I personally identify as polyamorous, but I have a lot of worry over whether other polyam people would accept that label for me because I don't want to be in another relationship besides my primary one. I do want to pursue romantic feelings and have done in the past, and recently I've been thinking about the possibility of dating other people casually besides my boyfriend, but is it okay to identify as polyamorous if you don't desire more than one relationship?
You can identify however you want, and other people don’t really need to be okay with it. It is totally okay to only want one “relationship” but be open to “casually date” other people. If that is polyamory to you, that’s fine! You could also identify as monogamish, polyflexible, or “in an open relationship.”
However, some polyamorous people are not super into the idea of dating someone who already has a primary relationship and doesn’t want another relationship, but only wants a fling or something casual. Other people are okay having a low-stakes, casual fling - but then if one person or both people develop stronger feelings, it can get complicated. It’s important that you are really up front with everyone about the primacy of your current relationship and what you can and can’t offer to potential dates.

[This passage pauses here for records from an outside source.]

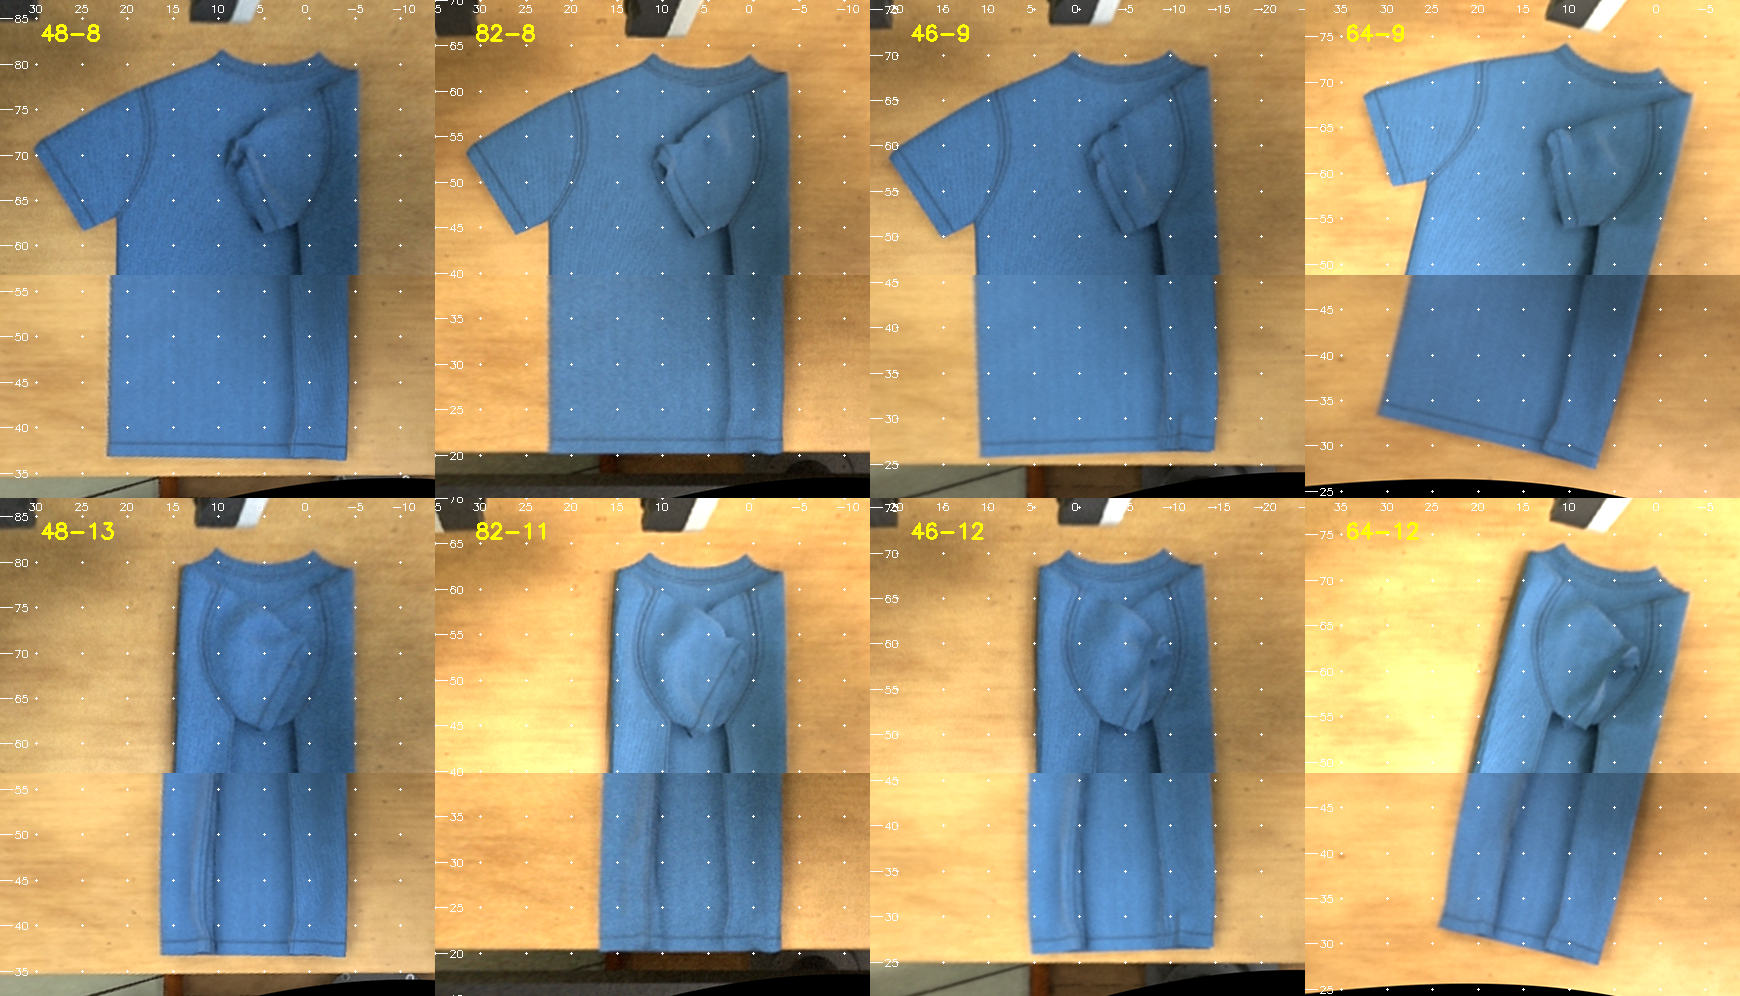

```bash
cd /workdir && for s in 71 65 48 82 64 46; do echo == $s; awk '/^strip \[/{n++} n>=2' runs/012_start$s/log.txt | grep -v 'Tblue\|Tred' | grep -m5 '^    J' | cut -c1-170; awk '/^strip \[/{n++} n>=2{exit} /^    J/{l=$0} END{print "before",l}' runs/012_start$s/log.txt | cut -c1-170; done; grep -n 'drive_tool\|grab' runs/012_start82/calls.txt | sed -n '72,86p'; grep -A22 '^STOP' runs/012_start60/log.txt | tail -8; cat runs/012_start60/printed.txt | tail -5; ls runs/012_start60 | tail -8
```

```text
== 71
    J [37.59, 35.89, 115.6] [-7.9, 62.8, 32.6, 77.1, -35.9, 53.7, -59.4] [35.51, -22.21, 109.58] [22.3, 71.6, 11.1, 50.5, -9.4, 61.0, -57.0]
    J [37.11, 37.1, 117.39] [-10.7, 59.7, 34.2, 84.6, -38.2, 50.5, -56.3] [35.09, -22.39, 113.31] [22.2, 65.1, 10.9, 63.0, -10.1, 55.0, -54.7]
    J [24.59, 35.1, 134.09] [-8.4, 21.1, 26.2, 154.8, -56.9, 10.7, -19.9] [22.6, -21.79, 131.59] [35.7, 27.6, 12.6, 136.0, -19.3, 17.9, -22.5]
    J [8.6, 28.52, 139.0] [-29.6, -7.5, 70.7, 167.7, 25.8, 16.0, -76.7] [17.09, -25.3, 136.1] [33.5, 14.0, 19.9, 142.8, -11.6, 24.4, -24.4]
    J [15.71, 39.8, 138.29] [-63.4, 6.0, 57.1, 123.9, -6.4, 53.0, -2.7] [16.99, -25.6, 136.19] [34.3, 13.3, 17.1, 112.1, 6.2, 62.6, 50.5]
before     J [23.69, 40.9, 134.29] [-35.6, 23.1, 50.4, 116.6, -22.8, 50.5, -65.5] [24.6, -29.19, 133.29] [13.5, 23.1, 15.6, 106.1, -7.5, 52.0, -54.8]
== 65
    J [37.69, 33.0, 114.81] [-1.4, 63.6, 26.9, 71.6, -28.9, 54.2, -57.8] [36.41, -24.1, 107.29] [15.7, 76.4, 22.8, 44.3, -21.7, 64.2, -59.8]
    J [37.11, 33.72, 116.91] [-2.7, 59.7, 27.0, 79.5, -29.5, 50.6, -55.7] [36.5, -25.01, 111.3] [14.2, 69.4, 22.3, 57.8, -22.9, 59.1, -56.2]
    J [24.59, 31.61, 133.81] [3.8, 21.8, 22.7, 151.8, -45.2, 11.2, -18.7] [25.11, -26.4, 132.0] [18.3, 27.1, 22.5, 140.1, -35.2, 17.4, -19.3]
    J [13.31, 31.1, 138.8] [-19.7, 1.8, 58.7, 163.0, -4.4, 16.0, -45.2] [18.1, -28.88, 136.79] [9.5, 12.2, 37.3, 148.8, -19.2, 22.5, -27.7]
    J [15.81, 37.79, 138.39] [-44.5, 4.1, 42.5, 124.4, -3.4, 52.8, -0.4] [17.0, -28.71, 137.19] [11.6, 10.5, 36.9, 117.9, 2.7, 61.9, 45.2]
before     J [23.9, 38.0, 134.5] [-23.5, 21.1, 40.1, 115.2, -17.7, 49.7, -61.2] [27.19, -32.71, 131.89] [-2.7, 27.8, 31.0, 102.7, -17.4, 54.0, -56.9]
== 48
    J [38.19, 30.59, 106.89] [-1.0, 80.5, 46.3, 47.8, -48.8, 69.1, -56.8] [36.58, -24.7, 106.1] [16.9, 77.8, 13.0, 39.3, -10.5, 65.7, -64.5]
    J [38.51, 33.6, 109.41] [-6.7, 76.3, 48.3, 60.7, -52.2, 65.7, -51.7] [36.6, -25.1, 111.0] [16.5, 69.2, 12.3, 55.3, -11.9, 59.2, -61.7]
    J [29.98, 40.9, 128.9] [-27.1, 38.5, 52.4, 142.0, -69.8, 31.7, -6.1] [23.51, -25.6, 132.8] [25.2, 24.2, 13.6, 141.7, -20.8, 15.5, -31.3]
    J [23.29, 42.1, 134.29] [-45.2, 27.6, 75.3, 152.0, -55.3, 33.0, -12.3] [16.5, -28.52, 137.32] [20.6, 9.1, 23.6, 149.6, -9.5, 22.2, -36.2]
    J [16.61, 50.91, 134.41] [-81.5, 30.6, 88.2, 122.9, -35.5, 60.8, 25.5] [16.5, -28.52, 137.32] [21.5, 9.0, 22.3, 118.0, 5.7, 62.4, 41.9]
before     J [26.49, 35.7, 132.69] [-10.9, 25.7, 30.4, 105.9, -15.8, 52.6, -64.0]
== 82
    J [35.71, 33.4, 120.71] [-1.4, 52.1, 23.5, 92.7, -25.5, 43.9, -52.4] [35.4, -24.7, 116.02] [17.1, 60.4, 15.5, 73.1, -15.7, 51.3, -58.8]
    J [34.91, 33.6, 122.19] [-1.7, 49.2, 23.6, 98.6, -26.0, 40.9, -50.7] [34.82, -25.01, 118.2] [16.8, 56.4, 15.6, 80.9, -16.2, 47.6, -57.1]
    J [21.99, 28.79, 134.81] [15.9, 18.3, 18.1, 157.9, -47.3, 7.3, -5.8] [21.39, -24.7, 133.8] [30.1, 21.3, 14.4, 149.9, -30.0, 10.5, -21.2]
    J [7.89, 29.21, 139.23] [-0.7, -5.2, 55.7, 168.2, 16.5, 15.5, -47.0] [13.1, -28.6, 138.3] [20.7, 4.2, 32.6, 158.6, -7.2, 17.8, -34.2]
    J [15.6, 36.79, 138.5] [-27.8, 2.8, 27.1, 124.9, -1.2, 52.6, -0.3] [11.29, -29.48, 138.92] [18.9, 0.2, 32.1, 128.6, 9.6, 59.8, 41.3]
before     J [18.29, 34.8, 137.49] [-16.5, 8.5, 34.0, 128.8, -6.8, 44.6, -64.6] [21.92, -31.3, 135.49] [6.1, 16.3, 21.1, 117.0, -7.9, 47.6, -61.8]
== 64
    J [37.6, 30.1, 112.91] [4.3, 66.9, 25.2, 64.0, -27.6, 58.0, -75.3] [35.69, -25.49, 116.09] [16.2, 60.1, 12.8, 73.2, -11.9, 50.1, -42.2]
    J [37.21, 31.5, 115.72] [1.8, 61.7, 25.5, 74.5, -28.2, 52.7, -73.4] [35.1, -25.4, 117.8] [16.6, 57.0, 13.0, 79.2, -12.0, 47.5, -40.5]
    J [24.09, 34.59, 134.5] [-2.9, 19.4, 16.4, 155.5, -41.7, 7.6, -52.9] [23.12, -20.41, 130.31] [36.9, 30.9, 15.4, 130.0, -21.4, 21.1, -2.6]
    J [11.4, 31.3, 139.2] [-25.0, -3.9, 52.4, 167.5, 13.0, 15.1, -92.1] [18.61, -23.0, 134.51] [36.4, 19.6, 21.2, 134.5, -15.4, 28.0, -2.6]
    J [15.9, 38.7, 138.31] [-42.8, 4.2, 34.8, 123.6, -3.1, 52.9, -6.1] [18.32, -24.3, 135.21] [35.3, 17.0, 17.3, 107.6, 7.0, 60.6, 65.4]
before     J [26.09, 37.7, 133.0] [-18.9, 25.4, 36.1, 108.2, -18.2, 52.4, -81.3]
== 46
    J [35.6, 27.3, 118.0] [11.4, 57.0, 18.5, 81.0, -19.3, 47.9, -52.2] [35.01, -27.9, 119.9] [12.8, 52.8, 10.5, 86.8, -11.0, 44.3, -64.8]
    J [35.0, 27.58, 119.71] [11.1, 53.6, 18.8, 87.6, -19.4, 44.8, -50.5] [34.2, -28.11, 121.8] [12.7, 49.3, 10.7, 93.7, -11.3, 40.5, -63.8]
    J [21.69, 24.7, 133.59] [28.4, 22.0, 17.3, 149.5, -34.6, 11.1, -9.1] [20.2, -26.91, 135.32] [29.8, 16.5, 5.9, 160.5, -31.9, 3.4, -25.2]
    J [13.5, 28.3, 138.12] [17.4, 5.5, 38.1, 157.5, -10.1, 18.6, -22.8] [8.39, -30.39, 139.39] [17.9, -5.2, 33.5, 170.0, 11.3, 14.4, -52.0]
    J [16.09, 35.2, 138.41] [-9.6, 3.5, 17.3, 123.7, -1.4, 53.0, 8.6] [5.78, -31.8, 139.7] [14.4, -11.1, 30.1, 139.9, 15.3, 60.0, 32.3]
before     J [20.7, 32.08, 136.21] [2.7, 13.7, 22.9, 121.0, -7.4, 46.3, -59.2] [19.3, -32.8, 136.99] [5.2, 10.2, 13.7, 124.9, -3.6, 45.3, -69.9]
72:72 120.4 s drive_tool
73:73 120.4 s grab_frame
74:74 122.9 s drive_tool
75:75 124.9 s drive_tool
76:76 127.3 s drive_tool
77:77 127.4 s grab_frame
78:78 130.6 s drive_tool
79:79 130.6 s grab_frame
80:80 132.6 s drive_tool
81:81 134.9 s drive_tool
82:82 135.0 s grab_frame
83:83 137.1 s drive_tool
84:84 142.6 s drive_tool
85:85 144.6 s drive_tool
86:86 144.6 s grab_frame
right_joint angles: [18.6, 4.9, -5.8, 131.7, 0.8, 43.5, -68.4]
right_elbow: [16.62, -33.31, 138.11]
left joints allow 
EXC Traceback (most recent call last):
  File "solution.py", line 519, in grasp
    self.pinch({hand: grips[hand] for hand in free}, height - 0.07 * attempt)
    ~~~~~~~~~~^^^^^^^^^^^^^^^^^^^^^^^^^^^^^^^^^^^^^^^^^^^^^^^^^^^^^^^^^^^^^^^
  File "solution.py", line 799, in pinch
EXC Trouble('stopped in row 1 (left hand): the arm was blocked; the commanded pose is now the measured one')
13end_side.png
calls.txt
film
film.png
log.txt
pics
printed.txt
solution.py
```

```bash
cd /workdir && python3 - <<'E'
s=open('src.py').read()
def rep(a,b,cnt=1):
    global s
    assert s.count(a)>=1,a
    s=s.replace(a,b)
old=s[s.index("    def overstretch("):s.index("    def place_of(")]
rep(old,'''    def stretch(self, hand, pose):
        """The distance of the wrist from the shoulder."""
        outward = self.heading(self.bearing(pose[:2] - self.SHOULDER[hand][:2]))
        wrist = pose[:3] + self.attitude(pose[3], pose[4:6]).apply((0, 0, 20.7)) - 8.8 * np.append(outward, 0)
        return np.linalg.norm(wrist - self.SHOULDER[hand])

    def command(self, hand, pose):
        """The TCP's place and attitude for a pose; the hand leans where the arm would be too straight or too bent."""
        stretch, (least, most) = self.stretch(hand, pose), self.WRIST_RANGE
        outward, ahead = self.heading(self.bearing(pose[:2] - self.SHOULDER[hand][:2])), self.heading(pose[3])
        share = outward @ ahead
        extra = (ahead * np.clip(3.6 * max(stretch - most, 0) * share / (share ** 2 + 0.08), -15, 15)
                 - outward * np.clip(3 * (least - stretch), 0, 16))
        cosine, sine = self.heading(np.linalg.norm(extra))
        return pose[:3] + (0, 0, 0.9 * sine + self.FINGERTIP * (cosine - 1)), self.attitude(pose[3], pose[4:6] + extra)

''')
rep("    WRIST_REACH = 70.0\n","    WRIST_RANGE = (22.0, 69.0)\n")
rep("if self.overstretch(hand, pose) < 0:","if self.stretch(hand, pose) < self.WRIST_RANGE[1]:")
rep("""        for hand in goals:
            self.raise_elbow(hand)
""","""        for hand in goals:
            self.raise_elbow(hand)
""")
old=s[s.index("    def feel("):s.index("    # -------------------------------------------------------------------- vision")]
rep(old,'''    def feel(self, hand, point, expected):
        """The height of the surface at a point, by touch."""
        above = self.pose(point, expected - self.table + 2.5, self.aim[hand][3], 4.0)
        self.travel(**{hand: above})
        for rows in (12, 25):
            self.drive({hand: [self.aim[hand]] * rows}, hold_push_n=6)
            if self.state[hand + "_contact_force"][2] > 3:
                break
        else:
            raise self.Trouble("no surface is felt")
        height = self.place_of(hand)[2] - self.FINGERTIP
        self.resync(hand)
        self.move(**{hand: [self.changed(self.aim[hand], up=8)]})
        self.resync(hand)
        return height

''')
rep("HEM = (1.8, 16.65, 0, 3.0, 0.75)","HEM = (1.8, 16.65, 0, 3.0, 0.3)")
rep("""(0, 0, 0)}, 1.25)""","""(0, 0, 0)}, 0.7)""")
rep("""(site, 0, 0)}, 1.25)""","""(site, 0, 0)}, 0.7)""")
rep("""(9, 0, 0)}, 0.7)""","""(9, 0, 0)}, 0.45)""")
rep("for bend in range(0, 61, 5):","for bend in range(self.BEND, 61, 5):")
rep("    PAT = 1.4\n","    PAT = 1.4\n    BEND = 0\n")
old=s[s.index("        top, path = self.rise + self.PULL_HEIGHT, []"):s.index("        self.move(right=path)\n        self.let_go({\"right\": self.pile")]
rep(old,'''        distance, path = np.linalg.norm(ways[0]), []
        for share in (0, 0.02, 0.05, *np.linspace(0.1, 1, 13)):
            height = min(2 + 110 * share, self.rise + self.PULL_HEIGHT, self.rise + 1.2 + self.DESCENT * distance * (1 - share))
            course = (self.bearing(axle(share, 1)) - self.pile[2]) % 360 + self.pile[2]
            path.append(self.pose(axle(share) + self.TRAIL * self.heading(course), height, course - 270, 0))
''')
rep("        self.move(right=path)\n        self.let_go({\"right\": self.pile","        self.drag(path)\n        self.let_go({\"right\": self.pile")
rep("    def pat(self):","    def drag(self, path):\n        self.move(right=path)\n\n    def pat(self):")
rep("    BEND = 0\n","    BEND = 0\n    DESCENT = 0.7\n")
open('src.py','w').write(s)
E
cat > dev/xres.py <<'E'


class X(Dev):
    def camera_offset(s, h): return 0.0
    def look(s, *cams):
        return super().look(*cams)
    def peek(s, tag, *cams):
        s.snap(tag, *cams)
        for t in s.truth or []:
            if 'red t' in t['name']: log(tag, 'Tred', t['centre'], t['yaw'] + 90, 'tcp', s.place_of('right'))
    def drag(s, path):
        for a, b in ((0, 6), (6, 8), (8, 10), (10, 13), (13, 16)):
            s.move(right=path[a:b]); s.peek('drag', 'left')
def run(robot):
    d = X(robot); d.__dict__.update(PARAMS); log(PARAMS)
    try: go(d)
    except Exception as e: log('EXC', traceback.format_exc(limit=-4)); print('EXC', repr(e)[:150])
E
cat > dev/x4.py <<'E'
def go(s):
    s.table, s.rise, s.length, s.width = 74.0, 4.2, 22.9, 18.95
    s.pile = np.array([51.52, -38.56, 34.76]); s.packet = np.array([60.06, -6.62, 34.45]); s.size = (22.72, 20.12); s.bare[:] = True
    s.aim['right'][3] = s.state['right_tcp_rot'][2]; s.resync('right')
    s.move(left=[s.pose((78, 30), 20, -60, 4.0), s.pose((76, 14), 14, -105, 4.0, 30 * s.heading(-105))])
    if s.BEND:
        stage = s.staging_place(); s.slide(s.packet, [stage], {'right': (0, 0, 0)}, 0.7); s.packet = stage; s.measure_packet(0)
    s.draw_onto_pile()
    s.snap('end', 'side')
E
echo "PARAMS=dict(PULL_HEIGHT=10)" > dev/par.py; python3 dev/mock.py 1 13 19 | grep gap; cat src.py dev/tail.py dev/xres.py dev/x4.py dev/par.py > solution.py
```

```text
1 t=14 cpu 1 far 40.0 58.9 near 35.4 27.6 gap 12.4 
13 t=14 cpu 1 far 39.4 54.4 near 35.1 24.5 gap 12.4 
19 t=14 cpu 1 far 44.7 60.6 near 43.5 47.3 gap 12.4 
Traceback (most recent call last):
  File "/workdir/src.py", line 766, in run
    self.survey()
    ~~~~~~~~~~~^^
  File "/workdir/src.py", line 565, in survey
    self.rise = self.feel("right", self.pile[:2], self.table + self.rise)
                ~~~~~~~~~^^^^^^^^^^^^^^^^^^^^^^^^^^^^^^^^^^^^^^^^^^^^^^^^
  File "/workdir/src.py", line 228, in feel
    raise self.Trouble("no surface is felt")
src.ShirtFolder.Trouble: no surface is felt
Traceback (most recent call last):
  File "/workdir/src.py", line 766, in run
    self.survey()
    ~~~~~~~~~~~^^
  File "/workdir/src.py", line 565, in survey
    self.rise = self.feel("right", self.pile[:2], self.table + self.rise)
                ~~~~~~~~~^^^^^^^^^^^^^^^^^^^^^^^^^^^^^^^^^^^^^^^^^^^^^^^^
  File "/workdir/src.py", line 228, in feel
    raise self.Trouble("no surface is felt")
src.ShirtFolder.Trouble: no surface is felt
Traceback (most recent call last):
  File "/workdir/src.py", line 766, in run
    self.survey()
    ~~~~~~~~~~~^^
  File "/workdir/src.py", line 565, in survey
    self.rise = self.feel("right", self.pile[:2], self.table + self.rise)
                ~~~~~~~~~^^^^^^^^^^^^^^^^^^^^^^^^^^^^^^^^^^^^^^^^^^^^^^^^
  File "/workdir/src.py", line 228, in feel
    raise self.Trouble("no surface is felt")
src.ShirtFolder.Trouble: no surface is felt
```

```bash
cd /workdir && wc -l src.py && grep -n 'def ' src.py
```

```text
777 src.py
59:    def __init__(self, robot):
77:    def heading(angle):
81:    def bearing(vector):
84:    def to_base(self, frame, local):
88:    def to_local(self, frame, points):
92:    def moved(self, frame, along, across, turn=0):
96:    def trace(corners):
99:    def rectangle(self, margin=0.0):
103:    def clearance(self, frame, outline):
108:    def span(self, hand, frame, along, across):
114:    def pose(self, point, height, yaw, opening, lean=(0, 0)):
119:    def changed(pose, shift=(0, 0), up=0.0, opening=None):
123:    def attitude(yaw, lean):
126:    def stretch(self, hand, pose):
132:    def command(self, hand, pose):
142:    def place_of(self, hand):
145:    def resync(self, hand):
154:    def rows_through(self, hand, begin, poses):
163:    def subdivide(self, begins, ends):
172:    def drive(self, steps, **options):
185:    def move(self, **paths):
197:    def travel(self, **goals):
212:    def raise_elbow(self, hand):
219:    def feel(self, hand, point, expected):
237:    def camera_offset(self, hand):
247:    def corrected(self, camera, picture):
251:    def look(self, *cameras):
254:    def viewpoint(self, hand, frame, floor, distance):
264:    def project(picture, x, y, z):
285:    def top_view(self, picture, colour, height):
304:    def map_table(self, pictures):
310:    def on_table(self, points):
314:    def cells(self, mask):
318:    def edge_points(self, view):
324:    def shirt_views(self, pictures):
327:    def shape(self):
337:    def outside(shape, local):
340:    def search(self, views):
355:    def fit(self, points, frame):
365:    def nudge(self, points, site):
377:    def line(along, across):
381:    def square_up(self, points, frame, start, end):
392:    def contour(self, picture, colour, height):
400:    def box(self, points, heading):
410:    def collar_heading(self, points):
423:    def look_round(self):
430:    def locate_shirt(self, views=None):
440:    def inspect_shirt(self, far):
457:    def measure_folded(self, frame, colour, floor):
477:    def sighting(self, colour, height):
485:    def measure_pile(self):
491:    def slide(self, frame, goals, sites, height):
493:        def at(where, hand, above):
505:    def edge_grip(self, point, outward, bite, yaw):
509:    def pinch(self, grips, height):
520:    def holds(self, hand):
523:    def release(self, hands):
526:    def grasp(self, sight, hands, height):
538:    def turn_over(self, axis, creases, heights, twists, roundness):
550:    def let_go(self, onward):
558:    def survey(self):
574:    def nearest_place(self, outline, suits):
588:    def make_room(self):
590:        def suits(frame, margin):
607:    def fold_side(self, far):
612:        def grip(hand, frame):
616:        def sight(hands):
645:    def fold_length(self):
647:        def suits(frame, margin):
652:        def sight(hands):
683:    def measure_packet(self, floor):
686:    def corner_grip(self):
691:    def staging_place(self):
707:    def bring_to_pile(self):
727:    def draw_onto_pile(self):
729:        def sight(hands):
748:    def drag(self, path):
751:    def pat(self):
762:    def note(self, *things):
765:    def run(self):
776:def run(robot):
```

If you’re not out there in the polyamorous community or dating world, not seeking casual flings, not trying to date anyone - then it really doesn’t matter what you call yourself. You can privately identify as polyamorous to recognize the fact that you could, someday, maybe see yourself casually getting with another person. But the point of language is to help us be clear and honest with each other as well as ourselves, so just identifying as “polyamorous” without qualifiers or caveats could cause some pain, since it usually implies a willingness to pursue other relationships - something you don’t include in your personal polyamorous relationship.
It’s not about whether other people agree that you’re allowed to use a term - it’s about whether your use of that term is helpful, accurate, and healthy for everyone involved. If you use the identifier “polyamorous” alongside clear and honest delineation of your boundaries and limits, that’s one thing. Some people might hear your limits and qualifiers and say “that’s not really polyamory,” and they’re entitled to their opinion, but they can’t take the word away from you. Make sure that you really know why you want to use that term, what it means to you, and do your best to listen openly if other people try to explain that something you’re doing is causing problems for them or their community.